I’ve written two (of my three) novels at The Office and am working on a fourth.  I’ve also planned a bunch of vacations, read a hell of a lot of books and written over 10,000 emails.  All in just five short years.

The rules at The Office are strictly enforced.  Sign in and out, note the exact times.  Take your seat and please don’t talk to your neighbor—people are trying to work!  Don’t hit the space key on your computer with too much anger, it distracts.  Put your cell phone on vibrate and keep the volume down on that video you’re watching because we can hear it, even through the noise reduction headphones.

Every day knuckle crackers, door slammers, toe tappers, smelly food eaters, chronic sniffers, and persistent phone call receivers all come together in one 1,300 square foot room and channel their collective energies towards WORK.

The Office.   There is a faux juniper tree in the middle of the room that towers above the circular workstation where seven lucky writers can pull up a chair and sit under the umbrella of spreading branches.  While the needle-like foliage may be plastic, and the bark constituted from some nontoxic but highly complicated man-made composite, the coloration of the tree is quite lifelike and the overall effect surprisingly serene.  The ceiling is a swirling undulation of concave and convex shapes imbedded with a constellation of recessed bulbs and from which drop four globe-like fixtures creating an overhead galaxy of light and energy.  It is a good place to work.

During my first year at The Office I was often distracted by my fellow writers.  There was, for instance, a co-worker who was obsessed with her golden locks.  Every morning she came in, unpacked her computer at the central workstation under the branching tree, sat in her chair, checked her email, then commenced her dedicated search for damaged hair.  Whenever she found a split end, she would bring it up to her mouth and chew it off.  I spent many long hours watching her complicated grooming ritual while waiting for my characters to make their next move.  She eventually got a haircut and then stopped coming in.  I got better at concentrating.

The tabletop fountain that sits by the front door is controlled by a timer and clicks on at 7:55 every morning.  That is something you can count on.  The trickling water sound is comforting.  In the back of the room, on the way to the coffee/tea machine, there are four brown leather (naugahyde?) armchairs with neat swivel trays for note taking.  Each chair is thoughtfully equipped with an extra pillow for low-back support.  This is the rest area, the comfortable spot, the place where I would nap if napping was allowed.  But there is no snoozing at The Office, no “I’ll just lie down on the floor and try and sort out this problem”.  Here, you are not allowed to sleep the day away.  No napping is one of my favorite Office rules.

The woman next to me is on a roll.  She’s been working long hours for a few weeks now.  She’s here when I arrive in the morning and still working when I leave at the end of the day.  She doesn’t look up, never takes calls.  This woman doesn’t stop for coffee, snack, lunch, ice coffee, another snack, or diet coke.  She doesn’t make daily visits to the bookstore across the street.  She’s plugged in and wailing on her keyboard.  How many words a day?  5,000?  Who is this woman?  What is she working on?
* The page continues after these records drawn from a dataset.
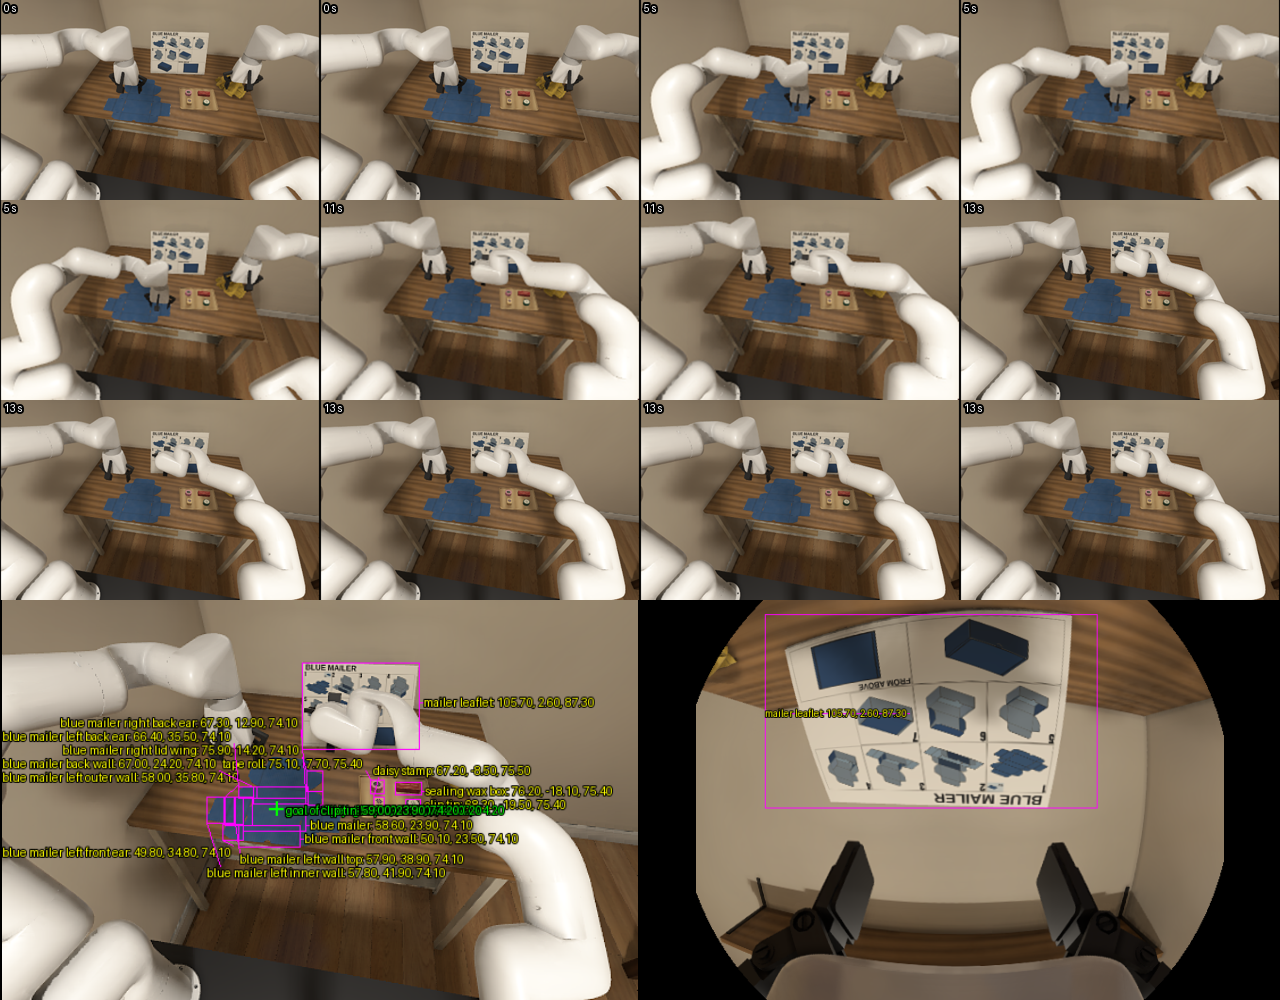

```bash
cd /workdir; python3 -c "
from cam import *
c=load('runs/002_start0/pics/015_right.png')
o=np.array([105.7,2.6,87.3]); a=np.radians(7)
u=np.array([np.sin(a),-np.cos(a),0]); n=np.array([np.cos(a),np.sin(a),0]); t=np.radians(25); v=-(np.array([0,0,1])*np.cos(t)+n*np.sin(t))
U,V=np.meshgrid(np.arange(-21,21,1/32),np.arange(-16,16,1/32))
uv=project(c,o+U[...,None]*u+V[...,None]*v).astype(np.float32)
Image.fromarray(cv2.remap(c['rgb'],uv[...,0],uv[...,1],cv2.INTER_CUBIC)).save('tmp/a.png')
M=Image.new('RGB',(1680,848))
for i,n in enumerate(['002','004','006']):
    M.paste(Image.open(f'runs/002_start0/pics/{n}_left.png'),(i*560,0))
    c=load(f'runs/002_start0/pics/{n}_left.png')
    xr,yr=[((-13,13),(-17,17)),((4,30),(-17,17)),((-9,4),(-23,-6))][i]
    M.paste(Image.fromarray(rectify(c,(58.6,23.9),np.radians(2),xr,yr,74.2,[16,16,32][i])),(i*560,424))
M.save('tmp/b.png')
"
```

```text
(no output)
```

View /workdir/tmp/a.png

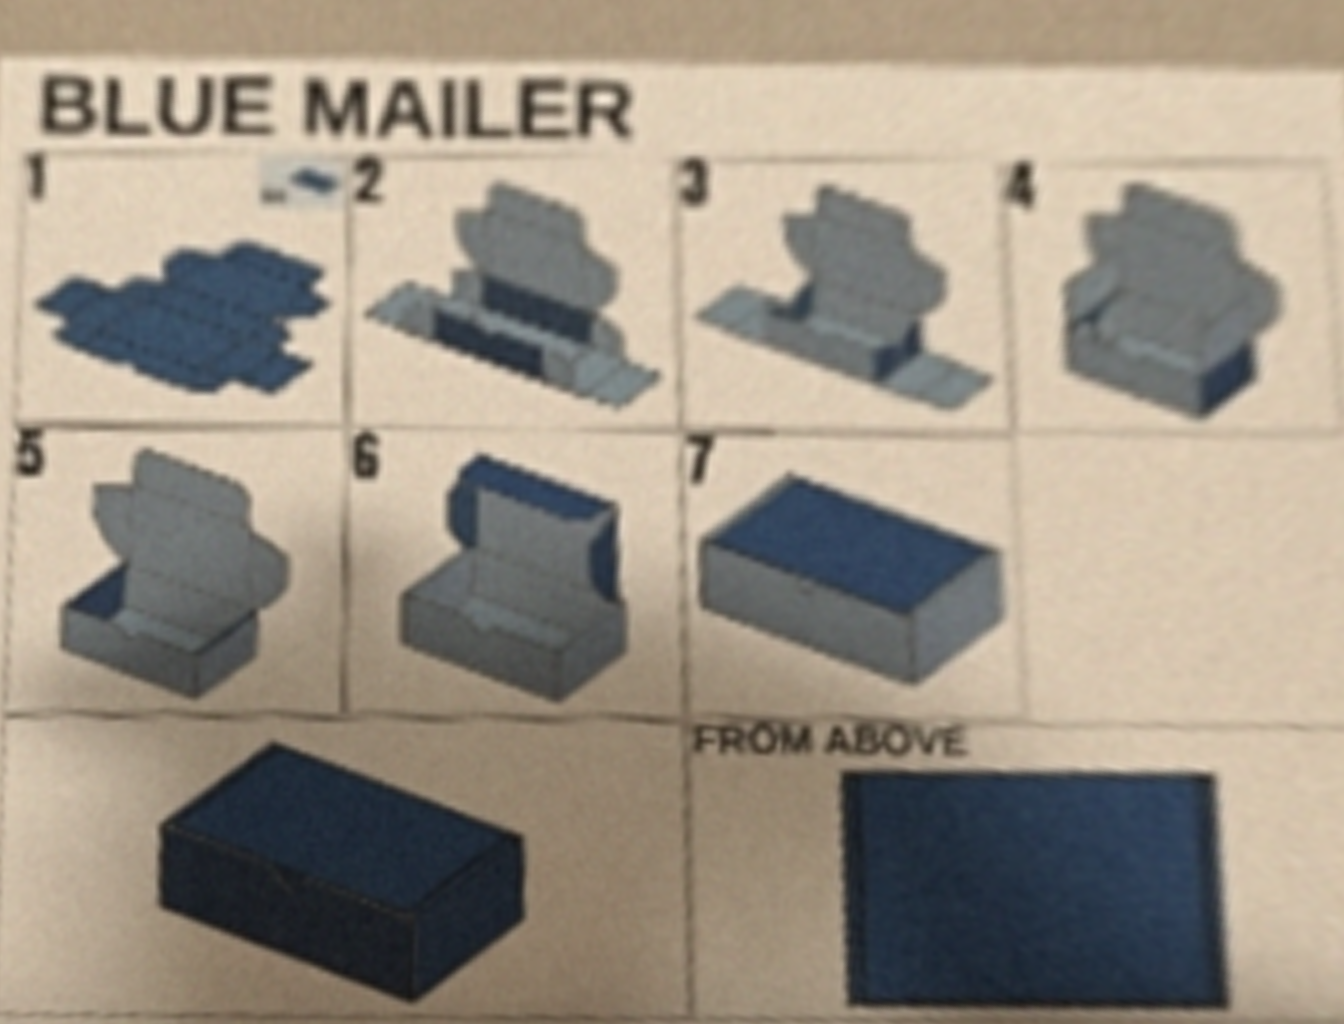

I check her screen as I lean back in my chair to stretch my arms.  Prose.  Is she writing a novel?  No, couldn’t be.  Novels don’t move that fast.  No way.   Probably some kind of research paper on engineering.  Couldn’t be a novel.  I sit next to her and try and draft off her momentum.  Some days it works, some days I go home early and take a nap.  Then one morning I come in and she’s gone.  Is she sick?  Did she finish her lengthy but incredibly boring academic, scientific, tome?  She doesn’t come back the next day or the next.  She’s gone.  And I miss her.   I miss her energy.  I never did learn her name.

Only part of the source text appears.